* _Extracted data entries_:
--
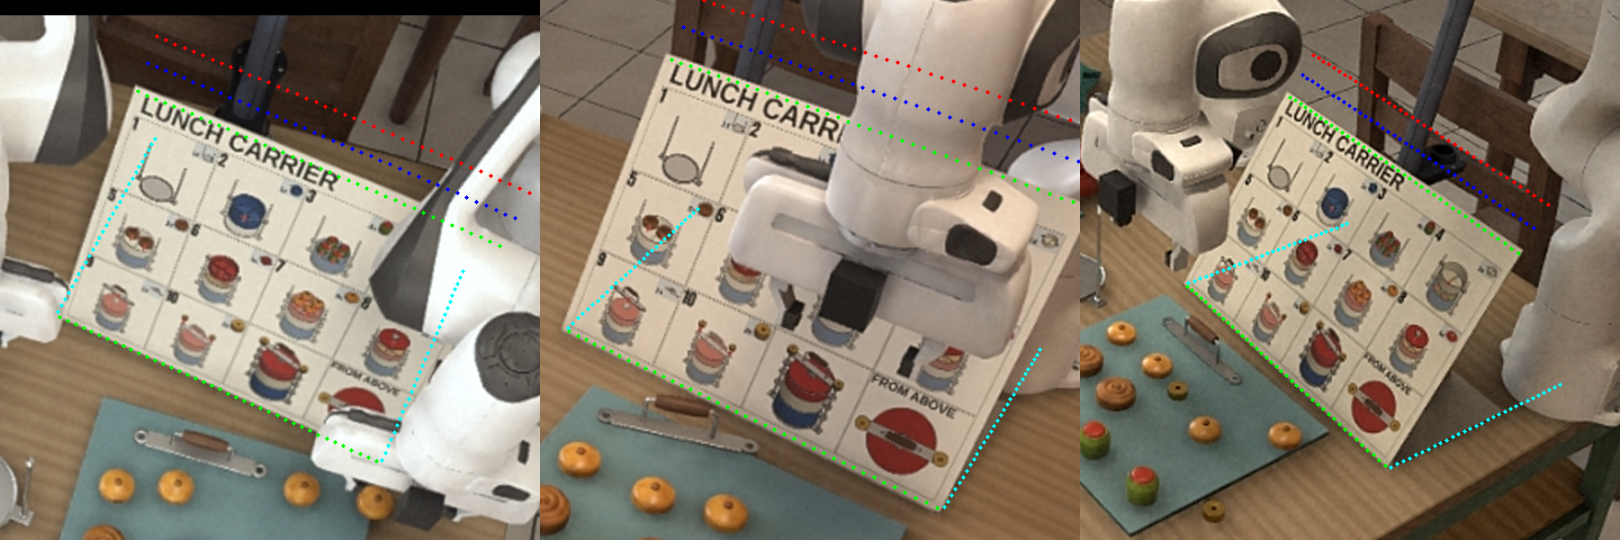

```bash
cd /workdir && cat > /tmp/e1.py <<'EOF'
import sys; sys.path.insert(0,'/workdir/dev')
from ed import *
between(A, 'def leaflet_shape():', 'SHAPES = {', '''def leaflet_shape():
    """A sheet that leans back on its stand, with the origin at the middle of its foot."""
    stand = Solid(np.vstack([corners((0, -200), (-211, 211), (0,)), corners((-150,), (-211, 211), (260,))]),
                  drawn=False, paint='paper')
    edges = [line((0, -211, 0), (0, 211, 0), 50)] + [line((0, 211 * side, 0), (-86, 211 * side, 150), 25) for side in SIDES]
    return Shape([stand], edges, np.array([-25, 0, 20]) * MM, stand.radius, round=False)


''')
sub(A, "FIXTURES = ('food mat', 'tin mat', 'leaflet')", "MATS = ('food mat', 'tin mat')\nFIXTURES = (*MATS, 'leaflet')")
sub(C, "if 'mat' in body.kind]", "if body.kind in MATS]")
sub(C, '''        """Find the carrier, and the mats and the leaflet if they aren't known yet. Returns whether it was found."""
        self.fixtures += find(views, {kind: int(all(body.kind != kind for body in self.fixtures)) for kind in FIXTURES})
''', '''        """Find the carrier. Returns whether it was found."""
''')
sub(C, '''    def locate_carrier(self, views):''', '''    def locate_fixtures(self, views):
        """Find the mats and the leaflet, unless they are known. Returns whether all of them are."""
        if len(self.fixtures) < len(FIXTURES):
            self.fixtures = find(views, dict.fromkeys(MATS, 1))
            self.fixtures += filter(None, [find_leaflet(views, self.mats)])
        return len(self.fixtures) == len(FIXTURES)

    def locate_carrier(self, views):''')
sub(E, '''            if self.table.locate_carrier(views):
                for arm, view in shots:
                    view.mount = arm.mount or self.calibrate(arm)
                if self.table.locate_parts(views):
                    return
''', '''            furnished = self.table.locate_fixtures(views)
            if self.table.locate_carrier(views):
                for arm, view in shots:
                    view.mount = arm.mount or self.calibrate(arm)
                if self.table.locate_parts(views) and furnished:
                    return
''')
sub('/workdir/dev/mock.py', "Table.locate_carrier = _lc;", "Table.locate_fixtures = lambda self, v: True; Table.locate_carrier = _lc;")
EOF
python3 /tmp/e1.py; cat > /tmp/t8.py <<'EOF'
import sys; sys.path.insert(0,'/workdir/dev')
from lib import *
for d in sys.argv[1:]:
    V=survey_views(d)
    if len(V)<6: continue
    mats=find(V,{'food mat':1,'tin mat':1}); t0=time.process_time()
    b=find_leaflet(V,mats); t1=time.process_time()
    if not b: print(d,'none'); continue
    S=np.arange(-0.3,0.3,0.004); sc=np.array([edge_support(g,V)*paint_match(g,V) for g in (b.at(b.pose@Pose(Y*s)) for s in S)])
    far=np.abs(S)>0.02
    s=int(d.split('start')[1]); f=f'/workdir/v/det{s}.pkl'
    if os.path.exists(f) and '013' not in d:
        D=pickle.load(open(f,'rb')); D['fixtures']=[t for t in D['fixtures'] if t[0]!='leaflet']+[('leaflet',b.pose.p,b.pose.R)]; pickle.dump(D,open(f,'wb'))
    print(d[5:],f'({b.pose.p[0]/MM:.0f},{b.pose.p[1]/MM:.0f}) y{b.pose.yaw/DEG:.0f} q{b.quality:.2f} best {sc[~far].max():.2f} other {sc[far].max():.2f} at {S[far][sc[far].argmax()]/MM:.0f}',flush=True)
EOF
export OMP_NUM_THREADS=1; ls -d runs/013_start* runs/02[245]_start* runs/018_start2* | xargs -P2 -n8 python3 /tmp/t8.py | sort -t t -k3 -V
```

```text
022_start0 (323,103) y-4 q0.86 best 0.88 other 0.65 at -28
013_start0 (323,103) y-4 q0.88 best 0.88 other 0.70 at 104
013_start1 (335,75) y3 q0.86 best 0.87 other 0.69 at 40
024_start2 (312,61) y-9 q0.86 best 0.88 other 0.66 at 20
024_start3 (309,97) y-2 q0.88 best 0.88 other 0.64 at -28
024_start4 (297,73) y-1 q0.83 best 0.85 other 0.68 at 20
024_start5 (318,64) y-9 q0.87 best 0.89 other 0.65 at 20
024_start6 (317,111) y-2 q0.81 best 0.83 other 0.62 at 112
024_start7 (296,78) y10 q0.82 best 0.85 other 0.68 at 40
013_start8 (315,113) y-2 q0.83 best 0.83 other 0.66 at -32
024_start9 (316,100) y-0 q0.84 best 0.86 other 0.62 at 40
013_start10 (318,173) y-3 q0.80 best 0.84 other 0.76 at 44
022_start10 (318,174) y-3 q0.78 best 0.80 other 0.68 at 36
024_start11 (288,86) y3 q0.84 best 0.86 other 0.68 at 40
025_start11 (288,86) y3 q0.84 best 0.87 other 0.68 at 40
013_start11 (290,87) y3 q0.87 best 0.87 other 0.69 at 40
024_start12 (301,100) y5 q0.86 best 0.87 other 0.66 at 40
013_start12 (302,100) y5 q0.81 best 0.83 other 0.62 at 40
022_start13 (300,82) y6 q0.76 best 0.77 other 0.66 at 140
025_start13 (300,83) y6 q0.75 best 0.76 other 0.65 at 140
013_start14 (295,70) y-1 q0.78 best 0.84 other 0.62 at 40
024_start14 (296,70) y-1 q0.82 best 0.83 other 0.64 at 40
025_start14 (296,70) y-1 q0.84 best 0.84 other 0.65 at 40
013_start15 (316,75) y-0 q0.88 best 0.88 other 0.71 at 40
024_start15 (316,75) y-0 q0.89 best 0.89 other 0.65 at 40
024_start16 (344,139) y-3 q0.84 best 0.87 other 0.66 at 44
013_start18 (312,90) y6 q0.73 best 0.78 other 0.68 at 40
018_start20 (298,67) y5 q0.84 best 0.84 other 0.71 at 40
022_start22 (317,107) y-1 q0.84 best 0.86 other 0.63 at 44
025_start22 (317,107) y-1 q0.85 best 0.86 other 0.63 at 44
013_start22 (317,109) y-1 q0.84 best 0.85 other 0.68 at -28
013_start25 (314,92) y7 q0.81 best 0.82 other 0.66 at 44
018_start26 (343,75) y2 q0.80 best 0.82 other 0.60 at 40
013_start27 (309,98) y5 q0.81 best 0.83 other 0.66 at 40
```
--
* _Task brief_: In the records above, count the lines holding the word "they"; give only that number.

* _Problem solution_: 2